The den was dark except for the flickering TV. When Aria saw a hand curled over the edge of the tweedy love seat, she jumped. Then Mike’s familiar face appeared.
“You’re just in time.” Mike pointed to the TV screen.
“Coming up, a never-before-seen home video of Alison DiLaurentis shot the week before she was murdered,” he said in his best Moviefone-announcer impersonation.

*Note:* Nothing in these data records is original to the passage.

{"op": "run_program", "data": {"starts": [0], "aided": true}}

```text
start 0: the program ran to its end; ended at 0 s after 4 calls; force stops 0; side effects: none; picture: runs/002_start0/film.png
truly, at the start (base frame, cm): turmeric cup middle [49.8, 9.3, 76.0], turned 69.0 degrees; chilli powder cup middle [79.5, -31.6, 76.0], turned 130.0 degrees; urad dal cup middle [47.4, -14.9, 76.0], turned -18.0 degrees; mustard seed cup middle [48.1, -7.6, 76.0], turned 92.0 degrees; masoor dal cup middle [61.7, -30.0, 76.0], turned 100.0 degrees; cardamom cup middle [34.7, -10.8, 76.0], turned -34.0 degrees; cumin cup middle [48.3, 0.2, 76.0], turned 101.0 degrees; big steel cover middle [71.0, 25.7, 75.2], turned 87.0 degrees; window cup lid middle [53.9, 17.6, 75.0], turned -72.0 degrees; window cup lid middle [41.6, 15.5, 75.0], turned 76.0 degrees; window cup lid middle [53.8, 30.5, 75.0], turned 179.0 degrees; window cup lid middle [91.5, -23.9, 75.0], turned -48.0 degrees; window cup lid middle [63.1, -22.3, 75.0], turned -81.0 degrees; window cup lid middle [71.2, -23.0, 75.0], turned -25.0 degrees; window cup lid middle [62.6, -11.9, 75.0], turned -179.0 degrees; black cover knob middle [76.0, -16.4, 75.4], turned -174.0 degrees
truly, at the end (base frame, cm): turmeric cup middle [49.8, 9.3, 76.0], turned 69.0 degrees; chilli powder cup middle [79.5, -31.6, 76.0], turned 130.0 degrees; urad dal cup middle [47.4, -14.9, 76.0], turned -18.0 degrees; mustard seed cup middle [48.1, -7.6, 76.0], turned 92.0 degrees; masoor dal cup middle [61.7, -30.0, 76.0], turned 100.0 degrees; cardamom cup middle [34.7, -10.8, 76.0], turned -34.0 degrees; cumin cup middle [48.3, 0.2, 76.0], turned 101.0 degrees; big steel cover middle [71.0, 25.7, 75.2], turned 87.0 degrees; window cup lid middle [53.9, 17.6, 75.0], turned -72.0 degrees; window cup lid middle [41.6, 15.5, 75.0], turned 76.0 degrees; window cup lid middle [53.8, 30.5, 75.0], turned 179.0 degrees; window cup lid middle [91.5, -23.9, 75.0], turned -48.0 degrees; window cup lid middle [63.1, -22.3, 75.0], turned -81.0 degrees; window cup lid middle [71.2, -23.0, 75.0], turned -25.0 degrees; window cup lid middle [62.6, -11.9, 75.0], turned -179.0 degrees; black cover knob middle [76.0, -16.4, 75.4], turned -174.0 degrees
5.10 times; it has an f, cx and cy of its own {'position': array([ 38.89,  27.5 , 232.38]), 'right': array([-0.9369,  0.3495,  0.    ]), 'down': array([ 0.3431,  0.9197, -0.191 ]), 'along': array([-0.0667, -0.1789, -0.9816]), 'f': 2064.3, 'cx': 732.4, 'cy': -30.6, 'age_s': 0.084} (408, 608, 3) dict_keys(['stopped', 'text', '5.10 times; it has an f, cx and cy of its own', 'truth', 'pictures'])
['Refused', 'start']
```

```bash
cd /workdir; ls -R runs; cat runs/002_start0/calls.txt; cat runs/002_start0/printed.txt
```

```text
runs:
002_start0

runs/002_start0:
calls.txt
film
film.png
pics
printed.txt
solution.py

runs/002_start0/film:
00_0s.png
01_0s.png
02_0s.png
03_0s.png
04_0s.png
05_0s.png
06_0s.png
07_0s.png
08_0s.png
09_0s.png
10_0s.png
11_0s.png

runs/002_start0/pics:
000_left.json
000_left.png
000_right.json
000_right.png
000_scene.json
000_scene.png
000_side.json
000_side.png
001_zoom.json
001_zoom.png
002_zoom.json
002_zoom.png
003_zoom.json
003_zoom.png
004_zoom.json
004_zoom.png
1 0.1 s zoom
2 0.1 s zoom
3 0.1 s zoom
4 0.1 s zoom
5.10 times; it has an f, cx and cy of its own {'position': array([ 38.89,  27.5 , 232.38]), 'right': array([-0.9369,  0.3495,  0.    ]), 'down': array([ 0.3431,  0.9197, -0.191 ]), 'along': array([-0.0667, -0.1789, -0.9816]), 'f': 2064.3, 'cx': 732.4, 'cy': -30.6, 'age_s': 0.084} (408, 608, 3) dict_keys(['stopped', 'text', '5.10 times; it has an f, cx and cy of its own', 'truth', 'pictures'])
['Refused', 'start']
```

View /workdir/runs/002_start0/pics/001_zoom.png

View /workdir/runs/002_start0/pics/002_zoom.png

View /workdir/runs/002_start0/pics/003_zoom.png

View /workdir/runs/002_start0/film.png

Aria’s stomach tightened. This was the leaked video Wilden had been talking about. Years ago, Aria had thrown herself into filmmaking, documenting everything she could, from snails in the backyard to her best friends. The movies were generally short, and Aria often tried to make them arty and poignant, focusing on Hanna’s nostril, or the zipper on Ali’s hoodie, or Spencer’s fidgety fingers. When Ali went missing, Aria turned her video collection over to the police. The cops combed through them but had found no clues about where Ali could have gone. Aria still had the originals on her laptop, although she hadn’t looked through them in a long, long time.
Aria flopped down on the love seat. When a Mercedes commercial ended and the news came back on, Aria and Mike sat up straighter. “Yesterday, an anonymous source sent us this clip of Alison DiLaurentis,” the anchorman announced. “It offers a look at how chillingly innocent her life was just days before she was murdered. Let’s watch.”